I also spend some time with grandkids but only as much as I want to so that I would keep enjoying them.

I hope that helps.

WOW!
by: Gail, Michigan

...you had me early on, Allison. You are a writer and able to elicit interest and emotion from your readers. Keep doing it. Just talking about your experience and feelings - it works!

I could identify with your situation - it was similar to mine. There are (no doubt) thousands of others who will identify with your experiences, also.

You just need to garner some confidence to reach out, experience some success (any kind of 'win'), and then watch your energy grow.

Best of luck to you!

To Alison NY
by: Carolyn

I've posted here numerous times Alison usually when I read comments such as yours because I am one of those rare few who have regretted my retirement 15 months ago whereas most of my friends are loving it.
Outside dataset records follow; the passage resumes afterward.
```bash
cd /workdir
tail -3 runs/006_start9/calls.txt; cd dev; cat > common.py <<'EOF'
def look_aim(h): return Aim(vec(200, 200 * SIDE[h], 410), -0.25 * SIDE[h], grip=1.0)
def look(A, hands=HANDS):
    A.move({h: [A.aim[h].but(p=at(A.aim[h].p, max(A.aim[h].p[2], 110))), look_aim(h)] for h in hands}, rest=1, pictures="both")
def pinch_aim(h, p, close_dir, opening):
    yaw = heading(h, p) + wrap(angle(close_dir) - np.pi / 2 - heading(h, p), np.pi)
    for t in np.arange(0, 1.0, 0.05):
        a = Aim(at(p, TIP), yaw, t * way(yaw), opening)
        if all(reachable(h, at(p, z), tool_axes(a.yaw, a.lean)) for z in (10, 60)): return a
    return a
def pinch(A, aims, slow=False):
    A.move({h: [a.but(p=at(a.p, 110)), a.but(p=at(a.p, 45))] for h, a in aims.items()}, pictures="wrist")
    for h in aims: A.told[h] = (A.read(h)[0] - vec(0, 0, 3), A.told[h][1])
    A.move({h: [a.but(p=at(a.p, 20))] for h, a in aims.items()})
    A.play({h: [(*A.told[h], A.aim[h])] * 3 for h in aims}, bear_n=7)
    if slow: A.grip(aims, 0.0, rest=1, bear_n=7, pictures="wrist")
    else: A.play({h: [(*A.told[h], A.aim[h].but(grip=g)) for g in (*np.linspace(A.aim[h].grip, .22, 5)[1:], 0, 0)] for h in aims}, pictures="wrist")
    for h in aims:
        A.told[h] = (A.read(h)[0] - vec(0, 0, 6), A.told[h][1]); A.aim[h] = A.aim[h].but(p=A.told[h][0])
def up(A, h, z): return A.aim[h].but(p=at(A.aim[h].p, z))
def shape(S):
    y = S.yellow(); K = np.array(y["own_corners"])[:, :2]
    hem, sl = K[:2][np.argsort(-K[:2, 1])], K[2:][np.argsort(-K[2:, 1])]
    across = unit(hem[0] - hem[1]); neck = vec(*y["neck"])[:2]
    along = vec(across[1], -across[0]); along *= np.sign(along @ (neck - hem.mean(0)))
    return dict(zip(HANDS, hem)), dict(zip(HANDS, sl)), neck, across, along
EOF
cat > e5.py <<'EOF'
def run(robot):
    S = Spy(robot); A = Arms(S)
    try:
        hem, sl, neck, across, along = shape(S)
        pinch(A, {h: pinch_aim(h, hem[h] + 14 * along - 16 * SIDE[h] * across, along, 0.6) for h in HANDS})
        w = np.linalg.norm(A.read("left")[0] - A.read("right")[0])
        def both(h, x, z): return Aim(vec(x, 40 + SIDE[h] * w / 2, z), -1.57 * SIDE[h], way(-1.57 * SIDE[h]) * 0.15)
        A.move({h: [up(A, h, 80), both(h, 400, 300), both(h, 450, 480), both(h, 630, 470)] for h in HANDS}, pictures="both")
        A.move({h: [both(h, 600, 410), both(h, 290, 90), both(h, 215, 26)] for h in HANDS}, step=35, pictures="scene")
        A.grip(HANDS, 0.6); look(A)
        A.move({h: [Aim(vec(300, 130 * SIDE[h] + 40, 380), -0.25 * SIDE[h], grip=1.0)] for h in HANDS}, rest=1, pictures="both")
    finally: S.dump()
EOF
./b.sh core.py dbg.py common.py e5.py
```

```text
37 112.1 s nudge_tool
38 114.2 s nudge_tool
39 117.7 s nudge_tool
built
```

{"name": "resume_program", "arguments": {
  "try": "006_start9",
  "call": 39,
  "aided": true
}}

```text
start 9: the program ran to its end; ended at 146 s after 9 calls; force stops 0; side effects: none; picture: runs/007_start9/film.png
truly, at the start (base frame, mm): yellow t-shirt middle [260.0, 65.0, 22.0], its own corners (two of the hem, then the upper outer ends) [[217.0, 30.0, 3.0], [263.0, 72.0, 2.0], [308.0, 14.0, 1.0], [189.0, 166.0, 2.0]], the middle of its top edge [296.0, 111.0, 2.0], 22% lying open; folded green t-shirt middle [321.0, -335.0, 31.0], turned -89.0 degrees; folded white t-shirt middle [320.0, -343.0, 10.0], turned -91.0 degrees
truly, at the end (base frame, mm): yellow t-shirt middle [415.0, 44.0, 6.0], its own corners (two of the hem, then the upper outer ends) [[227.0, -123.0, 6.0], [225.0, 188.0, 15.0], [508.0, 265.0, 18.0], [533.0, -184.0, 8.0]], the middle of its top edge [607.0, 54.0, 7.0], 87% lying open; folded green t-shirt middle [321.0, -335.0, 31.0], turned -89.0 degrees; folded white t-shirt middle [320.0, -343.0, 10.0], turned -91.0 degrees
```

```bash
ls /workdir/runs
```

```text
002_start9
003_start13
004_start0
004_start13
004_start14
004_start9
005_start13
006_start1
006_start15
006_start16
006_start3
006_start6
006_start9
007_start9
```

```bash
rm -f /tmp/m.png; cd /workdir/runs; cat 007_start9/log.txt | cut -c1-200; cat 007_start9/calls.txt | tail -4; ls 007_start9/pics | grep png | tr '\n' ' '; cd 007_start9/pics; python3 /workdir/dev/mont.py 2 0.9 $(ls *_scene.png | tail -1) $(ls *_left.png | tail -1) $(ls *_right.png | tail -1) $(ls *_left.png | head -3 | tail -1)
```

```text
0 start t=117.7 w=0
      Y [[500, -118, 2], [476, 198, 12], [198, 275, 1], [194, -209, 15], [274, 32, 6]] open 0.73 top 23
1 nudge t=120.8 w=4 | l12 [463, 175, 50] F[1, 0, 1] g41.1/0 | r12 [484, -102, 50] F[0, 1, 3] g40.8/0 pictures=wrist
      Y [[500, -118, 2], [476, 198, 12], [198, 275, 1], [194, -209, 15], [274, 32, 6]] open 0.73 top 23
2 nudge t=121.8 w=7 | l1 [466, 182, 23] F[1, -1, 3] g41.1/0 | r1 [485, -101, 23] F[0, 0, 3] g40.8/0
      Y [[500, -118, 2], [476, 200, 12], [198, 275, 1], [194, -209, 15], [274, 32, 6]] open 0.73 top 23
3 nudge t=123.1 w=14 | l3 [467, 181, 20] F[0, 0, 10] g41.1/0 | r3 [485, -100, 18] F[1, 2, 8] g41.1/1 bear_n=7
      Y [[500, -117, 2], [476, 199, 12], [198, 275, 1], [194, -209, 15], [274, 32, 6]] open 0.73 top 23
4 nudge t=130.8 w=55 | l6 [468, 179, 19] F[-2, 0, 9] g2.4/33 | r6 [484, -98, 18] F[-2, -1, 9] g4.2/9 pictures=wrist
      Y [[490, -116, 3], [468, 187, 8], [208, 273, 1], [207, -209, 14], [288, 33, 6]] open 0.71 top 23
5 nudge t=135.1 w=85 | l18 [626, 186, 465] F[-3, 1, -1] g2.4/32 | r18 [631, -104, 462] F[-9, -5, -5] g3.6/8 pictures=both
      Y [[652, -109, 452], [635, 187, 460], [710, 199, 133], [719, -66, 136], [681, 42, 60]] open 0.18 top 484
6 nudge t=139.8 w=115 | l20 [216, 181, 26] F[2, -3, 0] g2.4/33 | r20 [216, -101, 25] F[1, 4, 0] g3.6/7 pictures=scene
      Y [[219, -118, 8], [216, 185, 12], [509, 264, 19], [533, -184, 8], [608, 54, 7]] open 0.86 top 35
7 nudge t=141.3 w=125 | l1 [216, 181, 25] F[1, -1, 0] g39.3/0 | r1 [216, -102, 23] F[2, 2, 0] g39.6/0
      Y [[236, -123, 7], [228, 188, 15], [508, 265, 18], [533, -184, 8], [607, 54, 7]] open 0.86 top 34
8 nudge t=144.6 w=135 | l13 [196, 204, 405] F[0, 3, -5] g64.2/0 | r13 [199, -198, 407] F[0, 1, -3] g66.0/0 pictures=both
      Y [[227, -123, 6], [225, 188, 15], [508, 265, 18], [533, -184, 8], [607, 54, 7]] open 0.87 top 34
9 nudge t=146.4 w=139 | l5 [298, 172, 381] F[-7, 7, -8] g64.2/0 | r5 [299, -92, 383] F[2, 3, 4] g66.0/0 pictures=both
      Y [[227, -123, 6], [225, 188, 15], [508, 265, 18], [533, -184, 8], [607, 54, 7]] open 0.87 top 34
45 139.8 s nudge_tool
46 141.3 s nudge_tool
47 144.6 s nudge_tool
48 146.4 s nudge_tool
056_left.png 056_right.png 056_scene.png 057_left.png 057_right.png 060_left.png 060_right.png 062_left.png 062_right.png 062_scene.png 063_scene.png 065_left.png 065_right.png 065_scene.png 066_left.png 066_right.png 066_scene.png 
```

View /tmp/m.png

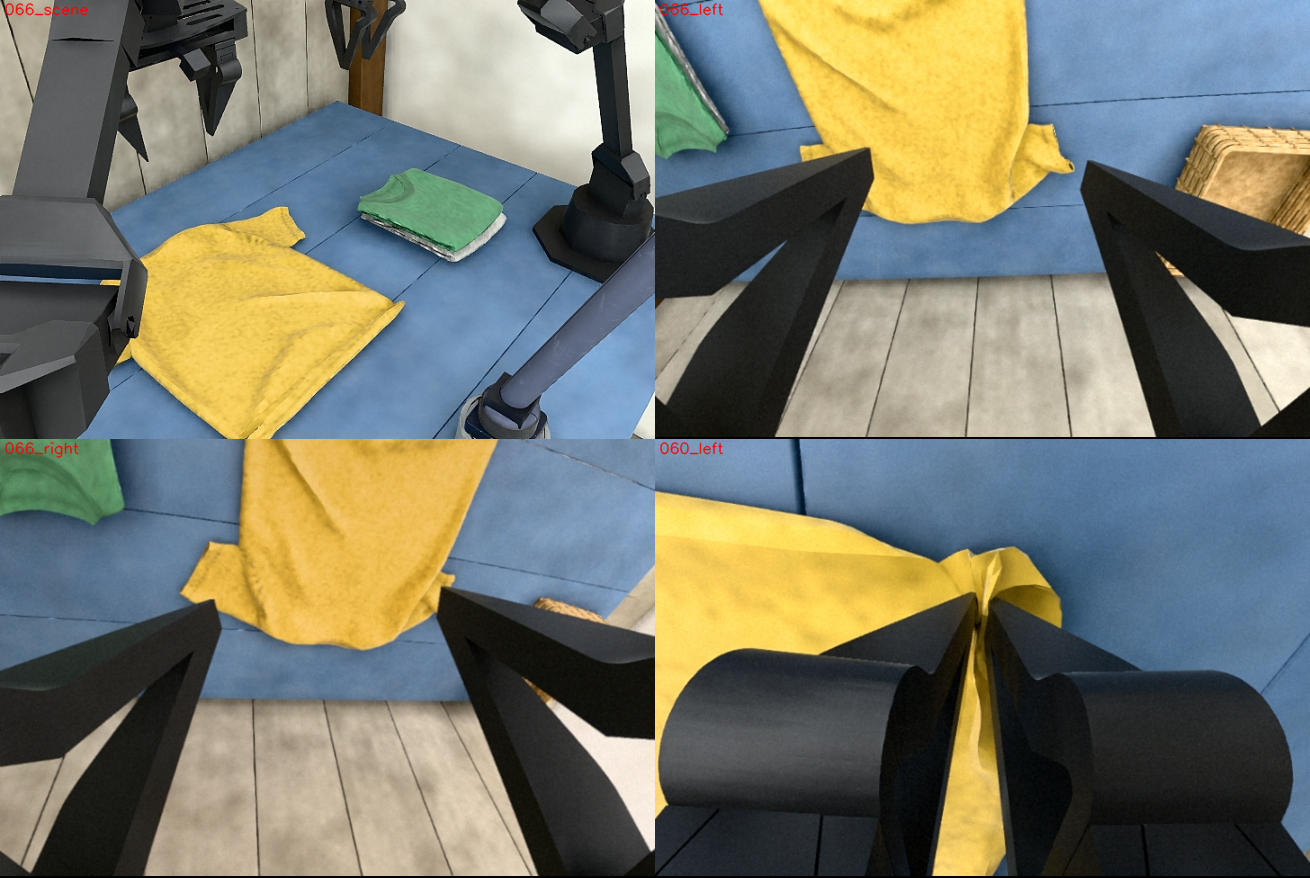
I have been depressed since May 2014 when my sister got sick - even when she rallied and is well, the depression would not leave.

I went through a 7 month honeymoon period of loving retirement - I had lots of friends to do stuff with so went to lectures, hiking, lunch, art gallery, volunteered at the humane society - but once I got depressed I found I didn't have the motivation to do all this.

I am forcing myself out but not enjoying it - I am on medication but it doesn't seem to be working and I feel like I am never going to be "me" again - like you I have lost my identity and didn't realize how important my job was to me.

I don't know how much retirement is to blame for my depression but its a big chunk of it I know.

I miss the social aspects of work most as I live alone.

Dear Allison
by: Wendy

I think you should write a blog.

Perhaps simply as a hobby, at first, while working part-time to make ends meet.

Later, you will have a following and an income.

You might even do a blog on Boomer Books and read, review and recommend books for other booomer-bookers like you. Add Amazon affiliate links and earn a commission when someone buys.